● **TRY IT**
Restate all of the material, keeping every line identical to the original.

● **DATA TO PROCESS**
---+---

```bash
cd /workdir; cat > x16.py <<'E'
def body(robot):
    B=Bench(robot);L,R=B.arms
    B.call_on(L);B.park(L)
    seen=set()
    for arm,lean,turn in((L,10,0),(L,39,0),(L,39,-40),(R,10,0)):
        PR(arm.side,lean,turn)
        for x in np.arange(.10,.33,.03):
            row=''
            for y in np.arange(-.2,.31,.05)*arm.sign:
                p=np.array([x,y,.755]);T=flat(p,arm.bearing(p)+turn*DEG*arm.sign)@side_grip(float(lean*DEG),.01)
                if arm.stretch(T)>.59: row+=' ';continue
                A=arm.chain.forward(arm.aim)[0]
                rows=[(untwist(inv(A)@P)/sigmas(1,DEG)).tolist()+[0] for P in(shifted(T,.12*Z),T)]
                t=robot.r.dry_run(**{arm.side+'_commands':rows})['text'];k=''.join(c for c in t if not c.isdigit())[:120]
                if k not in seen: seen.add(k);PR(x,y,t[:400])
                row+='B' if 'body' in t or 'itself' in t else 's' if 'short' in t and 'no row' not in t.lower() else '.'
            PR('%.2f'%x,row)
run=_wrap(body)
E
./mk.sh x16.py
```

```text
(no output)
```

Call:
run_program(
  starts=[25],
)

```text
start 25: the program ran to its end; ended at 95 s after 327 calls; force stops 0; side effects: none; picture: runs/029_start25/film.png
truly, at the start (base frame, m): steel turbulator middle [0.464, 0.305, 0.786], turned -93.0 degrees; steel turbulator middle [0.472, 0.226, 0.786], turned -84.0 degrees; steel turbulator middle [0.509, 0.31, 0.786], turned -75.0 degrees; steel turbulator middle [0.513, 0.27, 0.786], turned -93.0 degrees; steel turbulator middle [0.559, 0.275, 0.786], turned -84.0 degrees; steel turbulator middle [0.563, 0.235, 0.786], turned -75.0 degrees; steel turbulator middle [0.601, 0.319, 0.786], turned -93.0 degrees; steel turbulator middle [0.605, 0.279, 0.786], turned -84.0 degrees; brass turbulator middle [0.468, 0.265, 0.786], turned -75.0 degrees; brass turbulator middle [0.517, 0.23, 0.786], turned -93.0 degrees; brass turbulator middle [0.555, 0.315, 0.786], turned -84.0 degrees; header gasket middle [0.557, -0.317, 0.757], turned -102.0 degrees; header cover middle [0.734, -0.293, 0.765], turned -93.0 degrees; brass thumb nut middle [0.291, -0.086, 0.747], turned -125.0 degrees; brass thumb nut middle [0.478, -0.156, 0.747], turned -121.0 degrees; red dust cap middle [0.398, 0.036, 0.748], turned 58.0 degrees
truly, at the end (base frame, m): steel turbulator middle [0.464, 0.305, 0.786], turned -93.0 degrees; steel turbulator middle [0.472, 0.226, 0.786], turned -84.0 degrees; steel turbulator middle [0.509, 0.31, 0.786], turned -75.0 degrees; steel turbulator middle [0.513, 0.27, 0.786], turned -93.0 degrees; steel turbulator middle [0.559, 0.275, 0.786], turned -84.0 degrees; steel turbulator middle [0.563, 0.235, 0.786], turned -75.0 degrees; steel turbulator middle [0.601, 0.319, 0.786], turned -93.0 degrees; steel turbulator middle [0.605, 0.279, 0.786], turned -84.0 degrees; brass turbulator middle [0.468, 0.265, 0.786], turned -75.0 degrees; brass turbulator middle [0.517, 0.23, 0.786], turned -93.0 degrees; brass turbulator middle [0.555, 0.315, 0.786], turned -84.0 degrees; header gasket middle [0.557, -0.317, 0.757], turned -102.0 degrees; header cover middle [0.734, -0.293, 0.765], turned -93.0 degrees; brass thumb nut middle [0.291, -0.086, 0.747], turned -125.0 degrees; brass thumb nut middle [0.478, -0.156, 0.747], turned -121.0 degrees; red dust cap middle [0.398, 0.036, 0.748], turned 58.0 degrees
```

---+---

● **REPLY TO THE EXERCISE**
```bash
cd /workdir; cat > x16.py <<'E'
def body(robot):
    B=Bench(robot);L,R=B.arms
    B.call_on(L);B.park(L)
    seen=set()
    for arm,lean,turn in((L,10,0),(L,39,0),(L,39,-40),(R,10,0)):
        PR(arm.side,lean,turn)
        for x in np.arange(.10,.33,.03):
            row=''
            for y in np.arange(-.2,.31,.05)*arm.sign:
                p=np.array([x,y,.755]);T=flat(p,arm.bearing(p)+turn*DEG*arm.sign)@side_grip(float(lean*DEG),.01)
                if arm.stretch(T)>.59: row+=' ';continue
                A=arm.chain.forward(arm.aim)[0]
                rows=[(untwist(inv(A)@P)/sigmas(1,DEG)).tolist()+[0] for P in(shifted(T,.12*Z),T)]
                t=robot.r.dry_run(**{arm.side+'_commands':rows})['text'];k=''.join(c for c in t if not c.isdigit())[:120]
                if k not in seen: seen.add(k);PR(x,y,t[:400])
                row+='B' if 'body' in t or 'itself' in t else 's' if 'short' in t and 'no row' not in t.lower() else '.'
            PR('%.2f'%x,row)
run=_wrap(body)
E
./mk.sh x16.py
```

```text
(no output)
```

Call:
run_program(
  starts=[25],
)

```text
start 25: the program ran to its end; ended at 95 s after 327 calls; force stops 0; side effects: none; picture: runs/029_start25/film.png
truly, at the start (base frame, m): steel turbulator middle [0.464, 0.305, 0.786], turned -93.0 degrees; steel turbulator middle [0.472, 0.226, 0.786], turned -84.0 degrees; steel turbulator middle [0.509, 0.31, 0.786], turned -75.0 degrees; steel turbulator middle [0.513, 0.27, 0.786], turned -93.0 degrees; steel turbulator middle [0.559, 0.275, 0.786], turned -84.0 degrees; steel turbulator middle [0.563, 0.235, 0.786], turned -75.0 degrees; steel turbulator middle [0.601, 0.319, 0.786], turned -93.0 degrees; steel turbulator middle [0.605, 0.279, 0.786], turned -84.0 degrees; brass turbulator middle [0.468, 0.265, 0.786], turned -75.0 degrees; brass turbulator middle [0.517, 0.23, 0.786], turned -93.0 degrees; brass turbulator middle [0.555, 0.315, 0.786], turned -84.0 degrees; header gasket middle [0.557, -0.317, 0.757], turned -102.0 degrees; header cover middle [0.734, -0.293, 0.765], turned -93.0 degrees; brass thumb nut middle [0.291, -0.086, 0.747], turned -125.0 degrees; brass thumb nut middle [0.478, -0.156, 0.747], turned -121.0 degrees; red dust cap middle [0.398, 0.036, 0.748], turned 58.0 degrees
truly, at the end (base frame, m): steel turbulator middle [0.464, 0.305, 0.786], turned -93.0 degrees; steel turbulator middle [0.472, 0.226, 0.786], turned -84.0 degrees; steel turbulator middle [0.509, 0.31, 0.786], turned -75.0 degrees; steel turbulator middle [0.513, 0.27, 0.786], turned -93.0 degrees; steel turbulator middle [0.559, 0.275, 0.786], turned -84.0 degrees; steel turbulator middle [0.563, 0.235, 0.786], turned -75.0 degrees; steel turbulator middle [0.601, 0.319, 0.786], turned -93.0 degrees; steel turbulator middle [0.605, 0.279, 0.786], turned -84.0 degrees; brass turbulator middle [0.468, 0.265, 0.786], turned -75.0 degrees; brass turbulator middle [0.517, 0.23, 0.786], turned -93.0 degrees; brass turbulator middle [0.555, 0.315, 0.786], turned -84.0 degrees; header gasket middle [0.557, -0.317, 0.757], turned -102.0 degrees; header cover middle [0.734, -0.293, 0.765], turned -93.0 degrees; brass thumb nut middle [0.291, -0.086, 0.747], turned -125.0 degrees; brass thumb nut middle [0.478, -0.156, 0.747], turned -121.0 degrees; red dust cap middle [0.398, 0.036, 0.748], turned 58.0 degrees
```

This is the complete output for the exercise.